The annual United Nations General Assembly returns next week to New York City after being absent last year due to the coronavirus pandemic, bringing back with it a major security operation and an East Side traffic nightmare, city officials said Friday.
Some low-level diplomatic meetings have already been under way at the UN in preparation for the arrival of world leaders beginning Monday. President Joe Biden is expected to address the General Assembly on Tuesday.
The NYPD will have its usual layered approach to security in place to help guard the leaders and foreign ministers from 132 nations, a number that is less than past meetings in which up to 200 countries attended.
In addition to city police, officials from the U.S. Secret Service, the lead agency handling security, and the diplomatic security service of the U.S. State Department will be involved.

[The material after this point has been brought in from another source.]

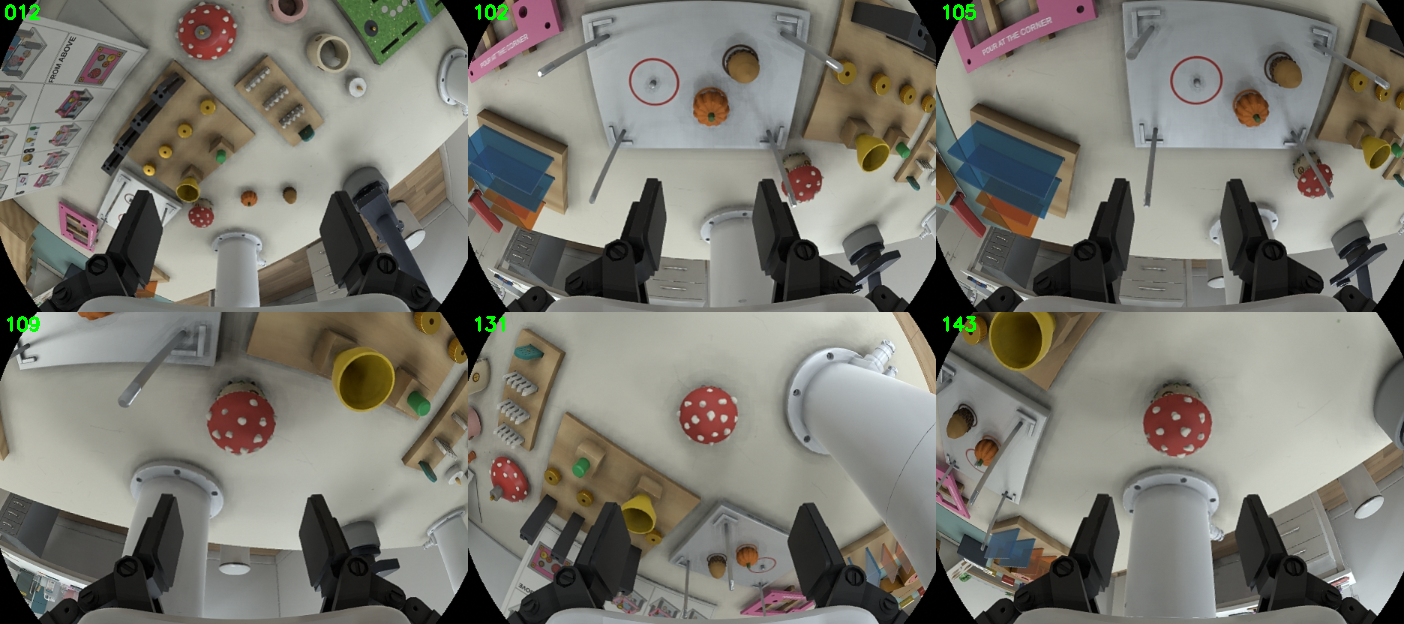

"We know there are no credible specific threats, we have said that a number of times," said NYPD Deputy Commissioner John Miller at a news briefing on security preparations. "We are always going into [meetings] with a layered approach that there will be unknown threats, due to the international symbolism of the event, the amount of media coverage and the attention around it."
Miller noted that diplomatic officials from Afghanistan, either the government in exile or the new Taliban regime, will not be present. "There is no seat for them at the United Nations, given their current status," Miller said of the Taliban.
Miller, who overseas NYPD intelligence and media operations, said with dozens of world leaders attending, some are considered "high" [security] threats, some of whom will be the object of over 30 protests already on police radar.
"Putting that all together, you will see a lot of security, you will see a lot of motorcades, you are going to see a lot of street closures."
There is going to be a lot of traffic as well, with street closures planned for a several block area around the UN headquarters.
"Starting, Monday, September 20, from 6 a.m. to 7 p.m. there will be multiple street closures and checkpoints around the UN area," said NYPD Chief of Transportation Kim Royster of an area that will encompass First Avenue to Fifth Avenue.
"We are asking the public, if you have to be in that area to take alternate routes of traffic," said Royster, adding that deliveries in the area should be scheduled if possible outside the traffic closure period.